El conde de Montijo llamó rápidamente a uno de sus hombres y le transmitió la orden de que otros custodiasen a María Teresa y a su niña, pues él y algunos más debían regresar sobre sus pasos y acompañarle de nuevo al interior de la mansión. La tentación de unirme a aquel grupo para comprobar personalmente si podría ser verdad que Godoy se hubiese esfumado me impulsó a seguirle y, como sea que nadie me lo impidió, con las espaldas bien protegidas por mis dos escoltas me interné en la casa tras los sublevados. Cada crujir de nuestros pasos sobre los cristales rotos fue amedrentándome un poco más. ¿Cómo podía alguien masacrar en apenas un instante lo que hacía media hora estaba impoluto? Cortinas hechas jirones que pendían de sus barras, tapices arrancados de cuajo de sus argollas y multitud de muebles hechos astillas me distrajeron de nuestro principal propósito. Entonces recordé que Sepúlveda había asegurado ver el desnudo de Goya en el gabinete de Godoy. Quizá fuese en el que tenía en aquella casa de Aranjuez, y yo no iba a irme de allí hasta averiguarlo.

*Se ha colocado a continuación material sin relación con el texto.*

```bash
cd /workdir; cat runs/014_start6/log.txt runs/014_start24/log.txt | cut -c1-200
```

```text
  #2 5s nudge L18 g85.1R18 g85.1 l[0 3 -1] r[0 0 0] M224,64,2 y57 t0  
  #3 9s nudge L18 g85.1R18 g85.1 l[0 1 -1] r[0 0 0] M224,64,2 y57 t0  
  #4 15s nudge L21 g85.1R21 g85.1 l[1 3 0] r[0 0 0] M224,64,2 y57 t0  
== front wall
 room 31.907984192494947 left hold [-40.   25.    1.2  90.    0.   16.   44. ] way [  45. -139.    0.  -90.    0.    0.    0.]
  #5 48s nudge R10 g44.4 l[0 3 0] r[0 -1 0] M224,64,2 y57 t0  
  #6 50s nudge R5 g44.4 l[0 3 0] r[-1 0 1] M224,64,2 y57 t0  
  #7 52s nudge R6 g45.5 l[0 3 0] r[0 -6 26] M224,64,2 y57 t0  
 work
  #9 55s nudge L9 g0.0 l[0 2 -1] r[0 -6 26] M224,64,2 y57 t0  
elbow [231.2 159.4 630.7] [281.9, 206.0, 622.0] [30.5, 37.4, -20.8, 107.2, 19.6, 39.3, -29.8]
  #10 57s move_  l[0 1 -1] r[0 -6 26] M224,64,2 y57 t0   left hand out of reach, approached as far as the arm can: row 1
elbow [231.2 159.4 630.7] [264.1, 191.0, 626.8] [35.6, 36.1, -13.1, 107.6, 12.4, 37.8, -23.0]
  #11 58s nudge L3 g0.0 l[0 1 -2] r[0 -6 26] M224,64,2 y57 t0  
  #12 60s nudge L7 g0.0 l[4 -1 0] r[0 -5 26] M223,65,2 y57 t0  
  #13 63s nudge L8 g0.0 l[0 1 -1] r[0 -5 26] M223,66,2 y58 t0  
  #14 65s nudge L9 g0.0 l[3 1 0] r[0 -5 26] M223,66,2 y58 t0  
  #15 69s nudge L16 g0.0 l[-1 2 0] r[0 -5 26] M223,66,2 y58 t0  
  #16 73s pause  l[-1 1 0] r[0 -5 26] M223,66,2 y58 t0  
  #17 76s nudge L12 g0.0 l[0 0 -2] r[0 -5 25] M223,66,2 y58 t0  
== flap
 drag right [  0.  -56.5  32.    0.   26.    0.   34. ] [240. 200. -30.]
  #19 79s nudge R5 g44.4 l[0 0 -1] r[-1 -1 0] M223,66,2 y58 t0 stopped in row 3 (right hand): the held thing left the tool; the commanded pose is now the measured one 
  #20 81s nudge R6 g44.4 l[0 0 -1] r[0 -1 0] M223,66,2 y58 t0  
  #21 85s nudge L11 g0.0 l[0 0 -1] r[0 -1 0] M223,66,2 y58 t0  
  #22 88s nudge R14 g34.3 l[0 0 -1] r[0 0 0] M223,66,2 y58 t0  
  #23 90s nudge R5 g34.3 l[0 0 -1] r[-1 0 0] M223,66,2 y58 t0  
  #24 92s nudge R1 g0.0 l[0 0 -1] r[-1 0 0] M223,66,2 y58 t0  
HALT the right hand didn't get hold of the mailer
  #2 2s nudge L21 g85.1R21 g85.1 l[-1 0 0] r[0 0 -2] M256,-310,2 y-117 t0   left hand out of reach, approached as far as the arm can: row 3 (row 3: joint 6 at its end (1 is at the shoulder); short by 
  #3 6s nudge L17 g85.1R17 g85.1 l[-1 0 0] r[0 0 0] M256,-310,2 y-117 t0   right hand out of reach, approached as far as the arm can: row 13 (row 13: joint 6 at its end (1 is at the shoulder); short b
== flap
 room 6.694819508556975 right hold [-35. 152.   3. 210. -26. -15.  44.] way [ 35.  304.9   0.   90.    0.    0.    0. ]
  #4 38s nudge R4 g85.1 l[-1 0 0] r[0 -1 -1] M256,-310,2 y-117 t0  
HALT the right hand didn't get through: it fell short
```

La repentina alegría de unos cuantos al dar con la vitrina de las cruces, los collares, las veneras y demás distintivos pertenecientes a Godoy me permitió alejarme discretamente del grueso. Montijo, alzando el Toisón de Oro en un puño, gritó:
—¡Quitarle esto es como despojarle de todos sus honores! Pero… ¿no querréis entregarle al rey sólo estas condecoraciones mal merecidas? ¡Buscadle, que me consta que de aquí no ha salido!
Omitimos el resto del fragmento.